カリキュラム通りに…
ナップのジュニアスイミングは、毎時間カリキュラムを作成し、「ほぼ」その内容に沿った授業展開をしています。実は、この「ほぼ」の部分がとても重要で、ナップのコーチはそこに様々な工夫を凝らしています。
一見、カリキュラム通りに100%こなすことが理想型だと考えられがちですが、本当にそうでしょうか?最初から最後までカリキュラムの計画通りやることにはいくつかの弊害も考えられます。
例えば、ソビエト連邦(現ロシア)では、農業や工業などの生産・物流・金融などが全て計画経済によりに行われていました。労働者は平等に仕事が割り振られ、賃金も得ていました。失業者も発生せず、生活に必要な物資も不足しない理想的な社会のように思われていました。
ところが、計画経済は、様々な矛盾も抱えていました。その最たるものが、効率の悪さです。働いても働かなくても給与は同じなため、労働へのモチベーションが沸きにくく、手を抜いても失業しなかったので生産性が低下し続けました。ソ連やその他の社会主義国家崩壊の一因になったことは、歴史が示すとおりです。
このことは、日本にとっても対岸の火事ではありません。例えば、財政悪化の原因とされる、自治体が年度末に余った予算を使い切る「使い切り予算」は一向になくなりません。
カリキュラムは土台
もし子ども達が、カリキュラム通りに寸分違わず泳ぐだけだったらどうなるでしょう? 泳ぐ量や質において、物足りない子とついて行けない子が現れます。それでも、決められた通りにやろうとすると、そのどちらにも不満足な授業になってしまいかねません。コーチが決めた通りにしか動かないので、泳ぎの上達に対するモチベーションも沸きにくくなります。

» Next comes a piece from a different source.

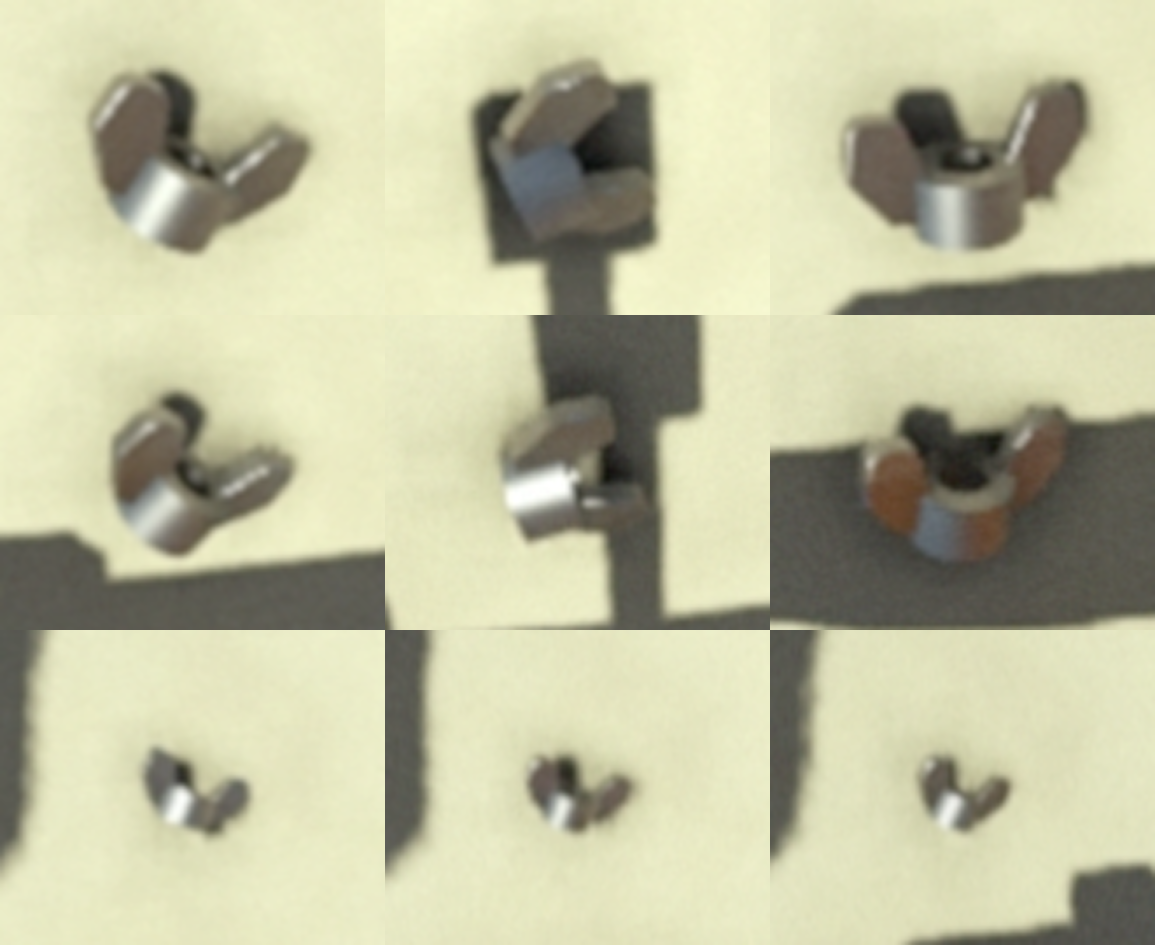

ではどうすればよいか、その答えは、カリキュラムの柔軟な運用にあります。わかりやすく言えば、カリキュラムを子どもと一緒になって作り上げることです。そこで重要なのが、コーチがカリキュラムを土台にし、子どもからうまく意見を吸い上げることです。
カリキュラムは暴力?
カリキュラムに書かれていることは、ある程度の「強制力」を伴います。場合によってはその強制は子ども達には「暴力」に映ることもあります。ここで言う「暴力」とは望まないことを強制されることです。子ども達がカリキュラムに一定の納得を示さない限り、嫌なことを無理矢理させられることにつながるのです。
これは、子ども達が社会に出て何度も直面することです。言われたことを鵜呑みにし、疑問を感じながらもただ従っていれば、なんとなく会社が出世させてくれる、そんな時代は終焉を告げています。
これからの時代を生き抜くには、子ども達に自分の頭で何が正しいのかを判断し行動する能力が必要です。そのために、提示されたカリキュラムを自分の頭で消化し、自分で授業を作り上げる賢さが必要だと思います。子ども達は、驚くほど豊かな発想を持っている反面、未熟な面もあります。そこで、まずはカリキュラム通りに従ってもらわなければならない部分も多々あります。だからこそ、カリキュラムに「ほぼ」従ってもらう必要があるわけです。
でも、授業をより面白くしたり、子どもの能力や個性に合った内容にするために、カリキュラムを変えることは、むしろ望ましいことです。そうするために、コーチもなるべく子どもの意見を取り上げますし、場合によってはそのための話し合いに長時間を費やすこともあります。その話し合いによって得られた納得や共感が、後の泳ぎに対するモチベーションアップにつながることもよくあるからです。